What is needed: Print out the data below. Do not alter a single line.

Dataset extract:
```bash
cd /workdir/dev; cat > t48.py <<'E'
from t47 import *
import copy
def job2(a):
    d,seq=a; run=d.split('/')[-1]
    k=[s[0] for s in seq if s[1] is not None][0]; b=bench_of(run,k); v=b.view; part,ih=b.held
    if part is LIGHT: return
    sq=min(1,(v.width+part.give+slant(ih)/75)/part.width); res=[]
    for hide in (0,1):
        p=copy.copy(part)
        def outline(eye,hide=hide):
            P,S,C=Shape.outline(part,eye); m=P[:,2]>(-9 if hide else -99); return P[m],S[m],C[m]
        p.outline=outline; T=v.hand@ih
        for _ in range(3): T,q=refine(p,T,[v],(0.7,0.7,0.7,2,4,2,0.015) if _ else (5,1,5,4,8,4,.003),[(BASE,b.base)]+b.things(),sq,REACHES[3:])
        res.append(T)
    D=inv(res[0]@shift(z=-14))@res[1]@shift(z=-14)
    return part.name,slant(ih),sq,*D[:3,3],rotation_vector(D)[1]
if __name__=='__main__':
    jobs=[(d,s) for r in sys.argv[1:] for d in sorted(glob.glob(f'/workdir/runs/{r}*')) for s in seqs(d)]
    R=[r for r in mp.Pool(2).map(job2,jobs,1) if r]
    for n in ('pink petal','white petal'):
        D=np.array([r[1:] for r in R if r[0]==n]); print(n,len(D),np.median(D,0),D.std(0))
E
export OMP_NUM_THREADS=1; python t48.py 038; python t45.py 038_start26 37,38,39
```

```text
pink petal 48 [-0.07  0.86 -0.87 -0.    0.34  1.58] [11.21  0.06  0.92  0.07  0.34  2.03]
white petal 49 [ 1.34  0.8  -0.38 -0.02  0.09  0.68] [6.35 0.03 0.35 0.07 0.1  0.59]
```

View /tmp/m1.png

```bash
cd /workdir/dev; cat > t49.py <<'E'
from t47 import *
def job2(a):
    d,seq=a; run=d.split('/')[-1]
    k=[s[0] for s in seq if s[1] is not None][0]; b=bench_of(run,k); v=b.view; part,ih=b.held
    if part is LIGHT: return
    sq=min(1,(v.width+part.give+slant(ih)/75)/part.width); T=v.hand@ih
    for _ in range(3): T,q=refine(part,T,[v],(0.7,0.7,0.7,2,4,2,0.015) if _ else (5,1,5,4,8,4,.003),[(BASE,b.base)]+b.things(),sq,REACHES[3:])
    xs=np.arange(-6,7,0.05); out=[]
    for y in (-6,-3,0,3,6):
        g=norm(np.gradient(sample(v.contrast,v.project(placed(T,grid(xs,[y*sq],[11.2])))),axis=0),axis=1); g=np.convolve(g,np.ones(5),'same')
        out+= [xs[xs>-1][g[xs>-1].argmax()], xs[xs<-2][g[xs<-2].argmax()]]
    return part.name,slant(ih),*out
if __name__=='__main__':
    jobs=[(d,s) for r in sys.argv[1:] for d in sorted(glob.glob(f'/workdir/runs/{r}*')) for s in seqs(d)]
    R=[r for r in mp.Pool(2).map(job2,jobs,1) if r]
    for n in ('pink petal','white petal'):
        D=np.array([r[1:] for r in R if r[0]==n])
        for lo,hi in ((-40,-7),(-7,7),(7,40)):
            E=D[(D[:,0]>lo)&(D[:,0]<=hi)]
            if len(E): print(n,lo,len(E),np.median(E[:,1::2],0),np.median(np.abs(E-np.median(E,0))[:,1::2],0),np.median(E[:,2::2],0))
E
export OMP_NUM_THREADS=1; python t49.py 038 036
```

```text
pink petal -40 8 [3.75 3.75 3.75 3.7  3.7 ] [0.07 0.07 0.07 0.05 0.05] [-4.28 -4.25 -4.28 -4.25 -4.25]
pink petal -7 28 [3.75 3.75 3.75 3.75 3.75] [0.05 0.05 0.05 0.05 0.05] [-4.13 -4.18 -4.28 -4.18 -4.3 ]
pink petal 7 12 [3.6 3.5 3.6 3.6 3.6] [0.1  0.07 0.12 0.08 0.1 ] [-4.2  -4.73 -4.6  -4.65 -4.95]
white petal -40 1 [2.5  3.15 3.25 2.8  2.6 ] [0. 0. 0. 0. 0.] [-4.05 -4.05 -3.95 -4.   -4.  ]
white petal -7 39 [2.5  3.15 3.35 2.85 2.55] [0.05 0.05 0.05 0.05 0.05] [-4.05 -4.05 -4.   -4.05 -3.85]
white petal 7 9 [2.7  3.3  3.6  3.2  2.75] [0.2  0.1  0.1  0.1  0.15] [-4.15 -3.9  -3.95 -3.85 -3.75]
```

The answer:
```bash
cd /workdir/dev; cat > t48.py <<'E'
from t47 import *
import copy
def job2(a):
    d,seq=a; run=d.split('/')[-1]
    k=[s[0] for s in seq if s[1] is not None][0]; b=bench_of(run,k); v=b.view; part,ih=b.held
    if part is LIGHT: return
    sq=min(1,(v.width+part.give+slant(ih)/75)/part.width); res=[]
    for hide in (0,1):
        p=copy.copy(part)
        def outline(eye,hide=hide):
            P,S,C=Shape.outline(part,eye); m=P[:,2]>(-9 if hide else -99); return P[m],S[m],C[m]
        p.outline=outline; T=v.hand@ih
        for _ in range(3): T,q=refine(p,T,[v],(0.7,0.7,0.7,2,4,2,0.015) if _ else (5,1,5,4,8,4,.003),[(BASE,b.base)]+b.things(),sq,REACHES[3:])
        res.append(T)
    D=inv(res[0]@shift(z=-14))@res[1]@shift(z=-14)
    return part.name,slant(ih),sq,*D[:3,3],rotation_vector(D)[1]
if __name__=='__main__':
    jobs=[(d,s) for r in sys.argv[1:] for d in sorted(glob.glob(f'/workdir/runs/{r}*')) for s in seqs(d)]
    R=[r for r in mp.Pool(2).map(job2,jobs,1) if r]
    for n in ('pink petal','white petal'):
        D=np.array([r[1:] for r in R if r[0]==n]); print(n,len(D),np.median(D,0),D.std(0))
E
export OMP_NUM_THREADS=1; python t48.py 038; python t45.py 038_start26 37,38,39
```

```text
pink petal 48 [-0.07  0.86 -0.87 -0.    0.34  1.58] [11.21  0.06  0.92  0.07  0.34  2.03]
white petal 49 [ 1.34  0.8  -0.38 -0.02  0.09  0.68] [6.35 0.03 0.35 0.07 0.1  0.59]
```

View /tmp/m1.png

```bash
cd /workdir/dev; cat > t49.py <<'E'
from t47 import *
def job2(a):
    d,seq=a; run=d.split('/')[-1]
    k=[s[0] for s in seq if s[1] is not None][0]; b=bench_of(run,k); v=b.view; part,ih=b.held
    if part is LIGHT: return
    sq=min(1,(v.width+part.give+slant(ih)/75)/part.width); T=v.hand@ih
    for _ in range(3): T,q=refine(part,T,[v],(0.7,0.7,0.7,2,4,2,0.015) if _ else (5,1,5,4,8,4,.003),[(BASE,b.base)]+b.things(),sq,REACHES[3:])
    xs=np.arange(-6,7,0.05); out=[]
    for y in (-6,-3,0,3,6):
        g=norm(np.gradient(sample(v.contrast,v.project(placed(T,grid(xs,[y*sq],[11.2])))),axis=0),axis=1); g=np.convolve(g,np.ones(5),'same')
        out+= [xs[xs>-1][g[xs>-1].argmax()], xs[xs<-2][g[xs<-2].argmax()]]
    return part.name,slant(ih),*out
if __name__=='__main__':
    jobs=[(d,s) for r in sys.argv[1:] for d in sorted(glob.glob(f'/workdir/runs/{r}*')) for s in seqs(d)]
    R=[r for r in mp.Pool(2).map(job2,jobs,1) if r]
    for n in ('pink petal','white petal'):
        D=np.array([r[1:] for r in R if r[0]==n])
        for lo,hi in ((-40,-7),(-7,7),(7,40)):
            E=D[(D[:,0]>lo)&(D[:,0]<=hi)]
            if len(E): print(n,lo,len(E),np.median(E[:,1::2],0),np.median(np.abs(E-np.median(E,0))[:,1::2],0),np.median(E[:,2::2],0))
E
export OMP_NUM_THREADS=1; python t49.py 038 036
```

```text
pink petal -40 8 [3.75 3.75 3.75 3.7  3.7 ] [0.07 0.07 0.07 0.05 0.05] [-4.28 -4.25 -4.28 -4.25 -4.25]
pink petal -7 28 [3.75 3.75 3.75 3.75 3.75] [0.05 0.05 0.05 0.05 0.05] [-4.13 -4.18 -4.28 -4.18 -4.3 ]
pink petal 7 12 [3.6 3.5 3.6 3.6 3.6] [0.1  0.07 0.12 0.08 0.1 ] [-4.2  -4.73 -4.6  -4.65 -4.95]
white petal -40 1 [2.5  3.15 3.25 2.8  2.6 ] [0. 0. 0. 0. 0.] [-4.05 -4.05 -3.95 -4.   -4.  ]
white petal -7 39 [2.5  3.15 3.35 2.85 2.55] [0.05 0.05 0.05 0.05 0.05] [-4.05 -4.05 -4.   -4.05 -3.85]
white petal 7 9 [2.7  3.3  3.6  3.2  2.75] [0.2  0.1  0.1  0.1  0.15] [-4.15 -3.9  -3.95 -3.85 -3.75]
```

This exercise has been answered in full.